Building your first React Native app
Follow the Getting Started guide. The recommended way to install React Native depends on your project. Here you can find short guides for the most common scenarios:
How React Native works
React Native lets you build mobile apps using JavaScript. It uses the same design as React, letting you compose a rich mobile UI from declarative components.
With React Native, you don't build a "mobile web app", an "HTML5 app", or a "hybrid app". You build a real mobile app that's indistinguishable from an app built using Objective-C, Java, Kotlin, or Swift. React Native uses the same fundamental UI building blocks as regular iOS and Android apps. You just put those building blocks together using JavaScript and React.
React Native lets you build your app faster. Instead of recompiling, you can reload your app instantly. With hot reloading, you can even run new code while retaining your application state.
React Native combines smoothly with components written in Objective-C, Java, Kotlin, or Swift. It's simple to drop down to native code if you need to optimize a few aspects of your application. It's also easy to build part of your app in React Native, and part of your app using native code directly - that's how the Facebook app works.
The focus of React Native is on developer efficiency across all the platforms you care about - learn once, write anywhere. Facebook uses React Native in multiple production apps and will continue investing in React Native.
Full documentation
The full documentation for React Native can be found on our website. The source for the React Native documentation and website is hosted on a separate repo, https://github.com/facebook/react-native-website.

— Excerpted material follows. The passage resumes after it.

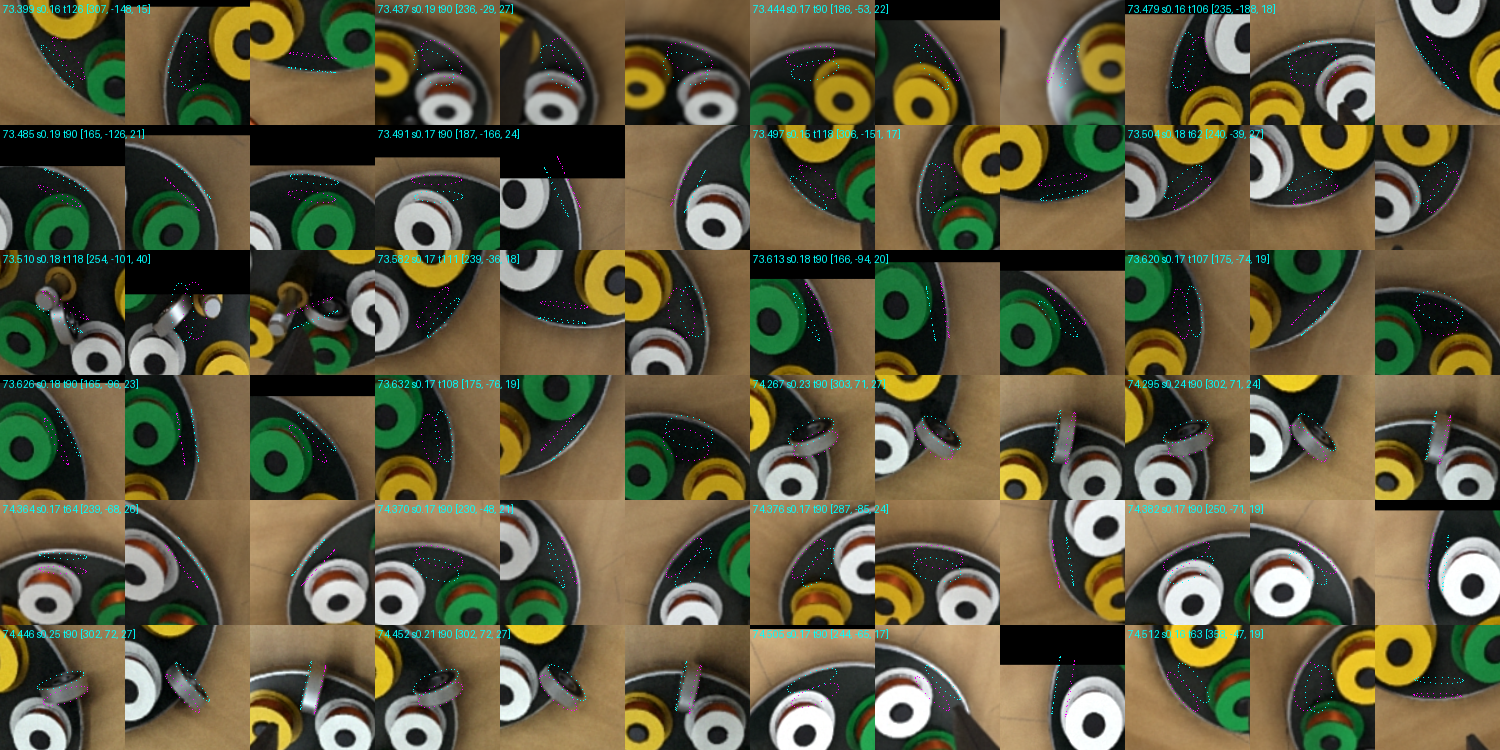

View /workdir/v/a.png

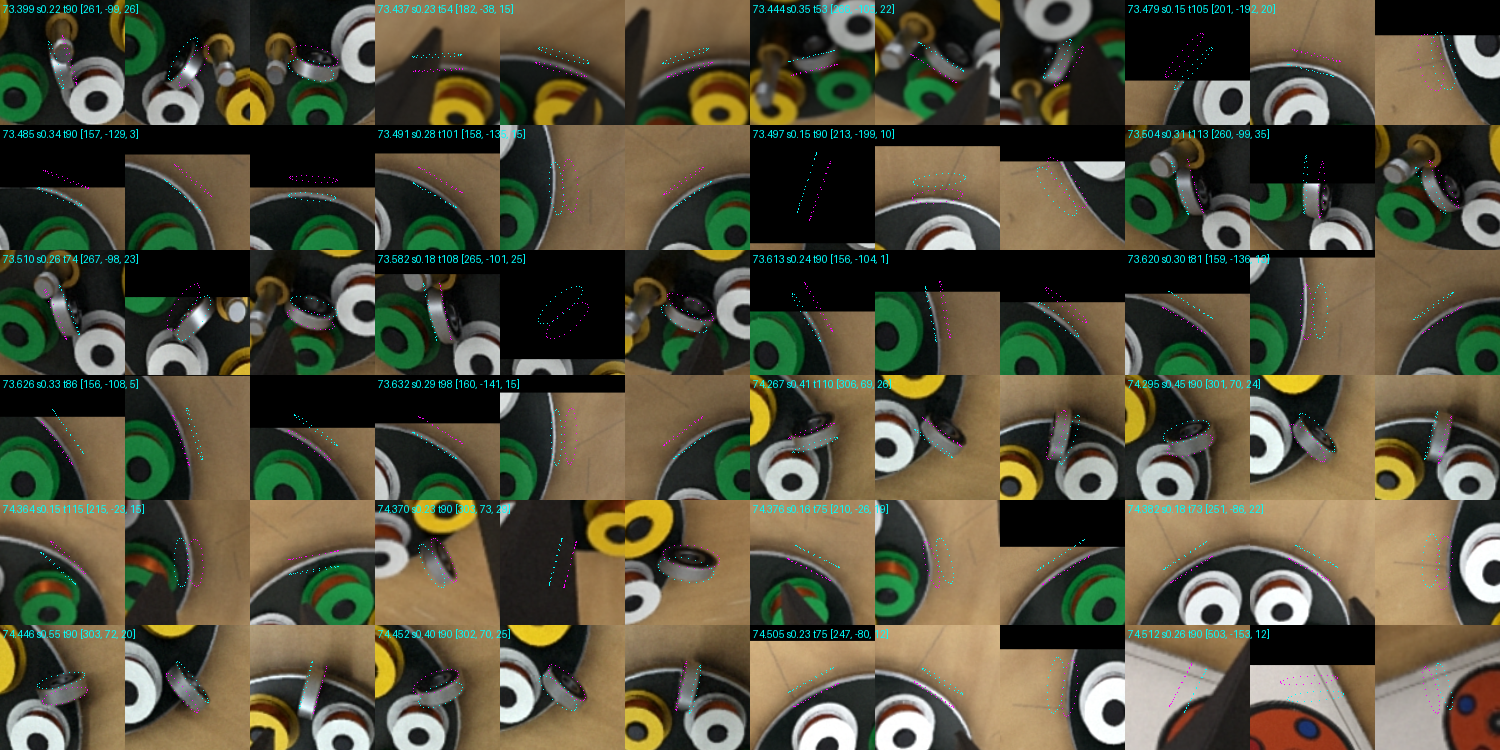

The React Native documentation only discusses the components, APIs, and topics specific to React Native (React on iOS and Android). For further documentation on the React API that is shared between React Native and React DOM, refer to the React documentation.
Join the React Native community
- Website: https://facebook.github.io/react-native
- Twitter: https://twitter.com/reactnative
- Discussion: https://discuss.reactjs.org/
See the CONTRIBUTING file for how to help out.
License
React Native is MIT licensed, as found in the LICENSE file.
React Native documentation is Creative Commons licensed, as found in the LICENSE-docs file.